Fó shuō Gānlù jīng tuóluóní zhòu 佛說甘露經陀羅尼呪

Sweet-Dew Sūtra Dhāraṇī Spell, Spoken by the Buddha

About the work

A very short anonymous Esoteric dhāraṇī-text — roughly twenty Chinese characters of mantra plus three lines of ritual instruction — preserving a single transcribed amṛta-dhāraṇī of the Surūpa-kāya / amṛta type. The text is a free-standing extraction of the amṛta-segment of the longer Burning-Mouth complex (cf. KR6j0546 T1315 step 4). CANWWW reconstructs the title’s Sanskrit referent as Paramitaguṇānuśaṃsadhāraṇī and lists 面然餓鬼經 (“Burning-Face Hungry-Ghost Sūtra”) as an alternative title — confirming the text’s place within the Yán-kǒu / Miàn-rán dhāraṇī cluster.

Abstract

The whole text reads (in the master Korean recension preserved in the Taishō):

namaḥ surūpāya tathāgatāya tadyathā oṃ suru suru prasuru prasuru svāhā (transcribed in Chinese characters)

followed by a one-sentence application: “Take a handful of water, recite the mantra over it seven times, and scatter it into the air.
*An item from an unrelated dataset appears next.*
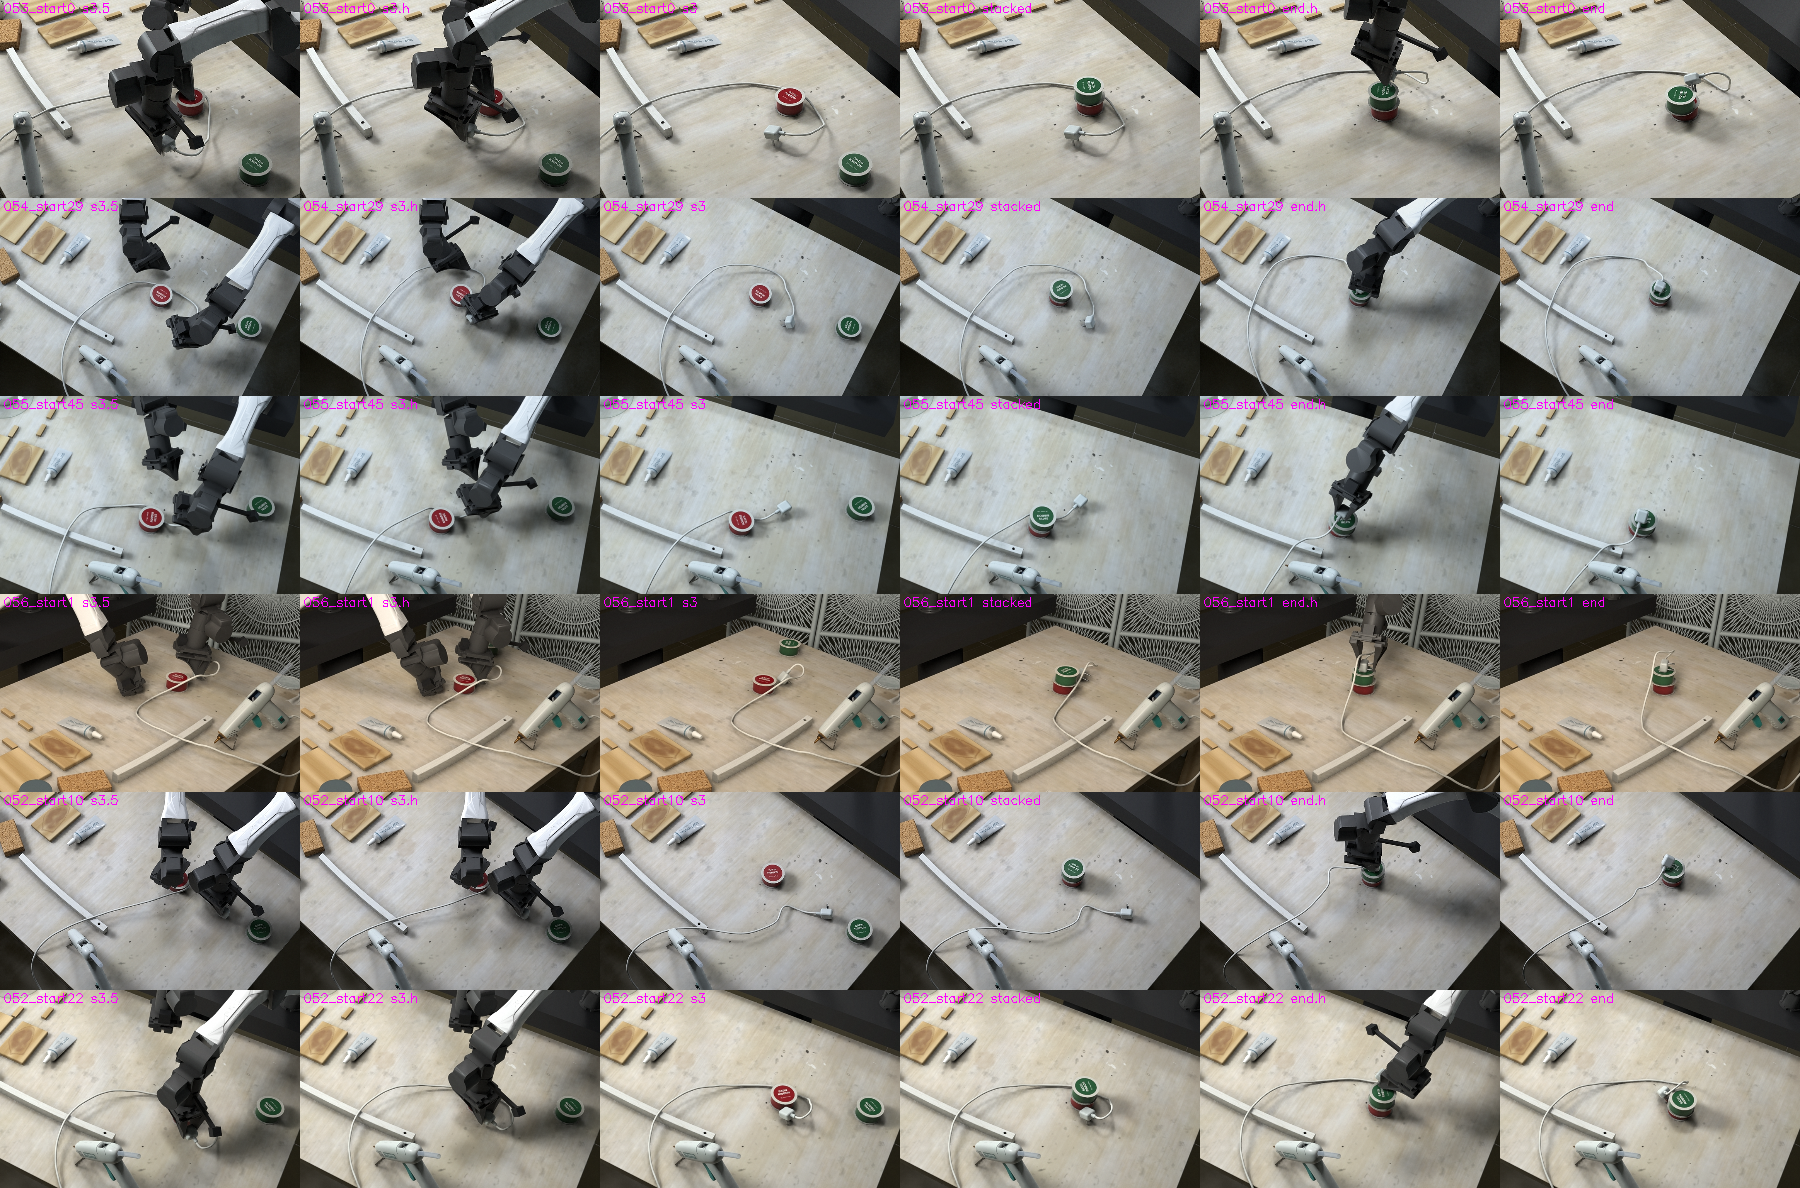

Each drop of that water becomes ten droṇa of amṛta sweet-dew. All hungry ghosts everywhere are able to drink it, with no shortage, all of them satisfied to fullness.”

The mantra is the Tathāgata Surūpa-kāya 妙色身 amṛta-dhāraṇī — the same that figures as step 4 (méng gān-lù fǎ-wèi zhēn-yán 蒙甘露法味真言) in the Bù-kōng ritual manual KR6j0546 (T1315), as the Sweet-Dew bestowal segment of the Yúqié yàn-kǒu yoga rite KR6j0549 (T1318), and as the amṛta-bīja of the closely related anonymous KR6j0548 (T1317).

The text is anonymous and undated. The catalog meta records no translator, no dynasty, and no author. The dating bracket here is broad — late Suí through mid-Táng — to capture the period during which the Yán-kǒu / Miàn-rán cycle entered Chinese circulation (cf. the parallel renderings T1313 by Bù-kōng and T1314 by Śikṣānanda) and during which short amṛta-extracts of the same family were copied and used independently. The text’s combination with KR6j0548 (an anonymous companion amṛta-dhāraṇī sometimes attributed to Śikṣānanda) suggests the early-/mid-Tang as the most probable horizon, but no internal evidence permits a closer fix.

Translations and research

No substantial secondary literature located. For the broader Burning-Mouth cycle of which this text is an extracted fragment, see Orzech, “Saving the Burning-Mouth Hungry Ghost” (1996) and Lye, Feeding Ghosts (2003), cited under KR6j0544.